I also offer a monthly subscription at the following location:
http://hyperdiversification.com/subscribe.aspx
December 27th, 2007 at 1:55 pm
The book is fabulous. Paul specifically tells you try the investing with “fake money” on his spreadsheets. Do this for about 6 months or so. How hard is it to follow directions. My 9 y/o daughter read the book and does the investing on the spreadsheet found on Paul’s website. She uses “fake money”. Hell, if her money were “real” she would have a gain of 25.4% since April 11, 2007. Why all the negative comments is beyond me. FOLLOW DIRECTIONS. Thank God for the book -
July 23rd, 2008 at 4:53 pm
I have developed software based on the theory in Mr. Phil Town’s book “Rule #1”. My software can automatically acquire Big5 numbers from the web and to calculate the real worth of the stock. The only thing that the user needs input is the stock symbol. I am looking for serious investor(s) to help to improve/commercialize the software.

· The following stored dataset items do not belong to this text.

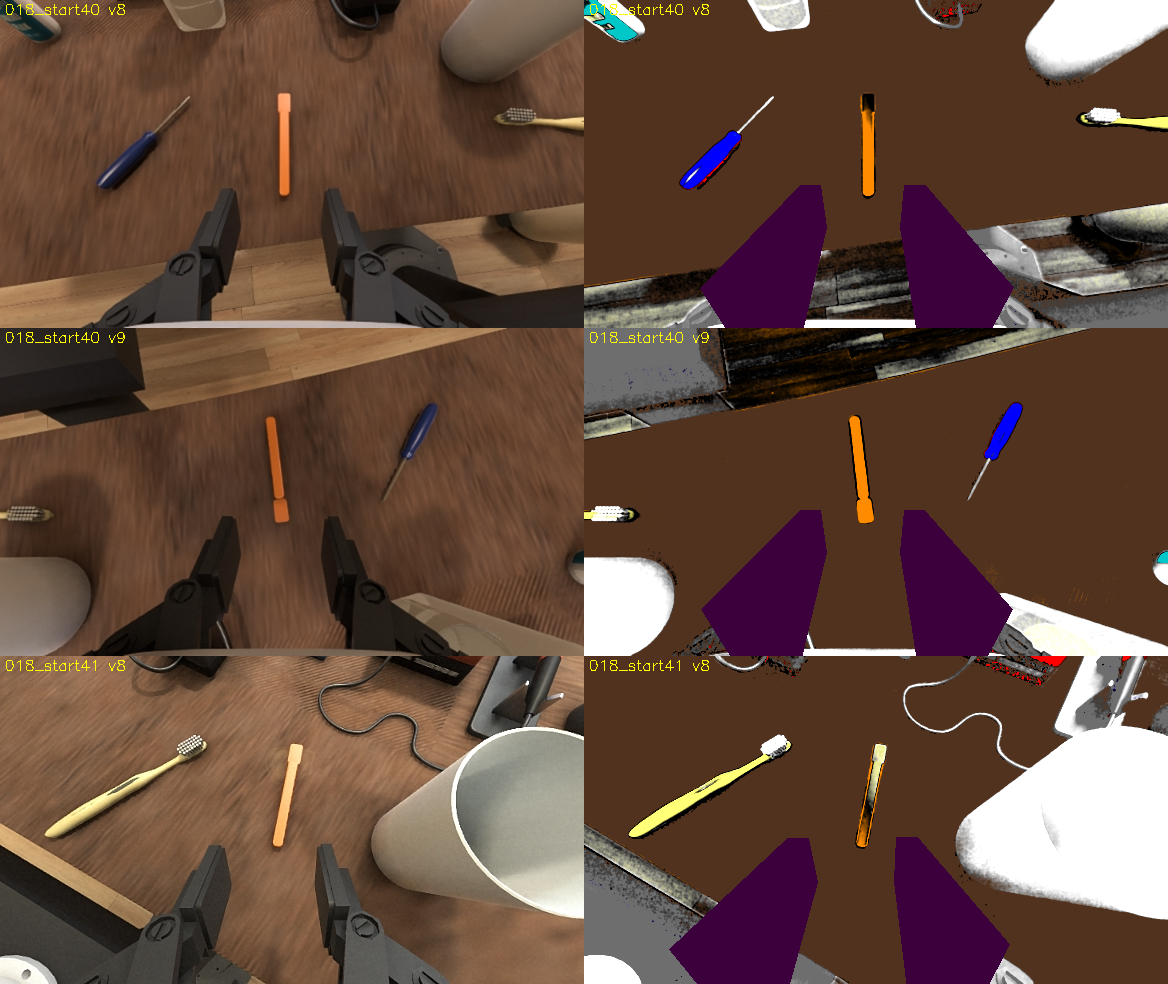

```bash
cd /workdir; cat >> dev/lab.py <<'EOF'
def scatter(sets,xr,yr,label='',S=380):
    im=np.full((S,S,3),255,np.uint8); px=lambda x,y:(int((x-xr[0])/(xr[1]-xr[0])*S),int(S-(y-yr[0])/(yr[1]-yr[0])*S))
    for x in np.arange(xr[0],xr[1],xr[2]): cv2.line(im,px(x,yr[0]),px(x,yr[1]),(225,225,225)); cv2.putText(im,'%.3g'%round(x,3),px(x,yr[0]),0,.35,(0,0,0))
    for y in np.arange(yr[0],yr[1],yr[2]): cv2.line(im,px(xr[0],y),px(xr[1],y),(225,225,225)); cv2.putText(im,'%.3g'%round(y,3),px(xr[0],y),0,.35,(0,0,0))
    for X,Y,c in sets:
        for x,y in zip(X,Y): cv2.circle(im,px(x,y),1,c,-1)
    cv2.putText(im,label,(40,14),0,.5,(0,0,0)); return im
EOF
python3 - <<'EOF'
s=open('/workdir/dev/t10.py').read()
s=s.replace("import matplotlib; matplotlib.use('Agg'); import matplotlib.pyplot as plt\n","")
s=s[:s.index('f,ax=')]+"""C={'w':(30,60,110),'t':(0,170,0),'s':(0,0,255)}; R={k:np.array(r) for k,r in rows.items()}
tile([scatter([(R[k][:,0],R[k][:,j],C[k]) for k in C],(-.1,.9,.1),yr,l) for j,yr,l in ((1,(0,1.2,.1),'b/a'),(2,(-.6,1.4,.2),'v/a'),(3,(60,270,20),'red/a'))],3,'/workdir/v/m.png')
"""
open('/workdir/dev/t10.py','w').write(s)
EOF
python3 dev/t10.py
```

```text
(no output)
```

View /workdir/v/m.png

July 26th, 2008 at 6:42 pm
Hey Jian-ping Gu,
I would love to take a look at this software, I’ve been a follower of Rule #1 investing for a while and I may be able to help you point out flaws if any, email me, hafmanhafamazin03@yahoo.com
August 24th, 2008 at 7:59 pm
Phil Town is an utter moron who is making ridiculous money off of the same types of people who play the lottery every day or throw a ton of money into casinos.
I saw this clown on a CNBC presentation about a year ago. He went on some rant about how mutual funds are a “scam” and steal money from you (aside: which in certain cases is somewhat accurate but certainly not in all fund families). The idiot then proceeded to throw out 3 stock picks which he said should be trading at double their value: Walgreens (WAG), UnitedHealthcare (UNH) and Healthway, Inc (HWAY).
Check those symbols for a 1+ year chart to see the great Phil Town’s work.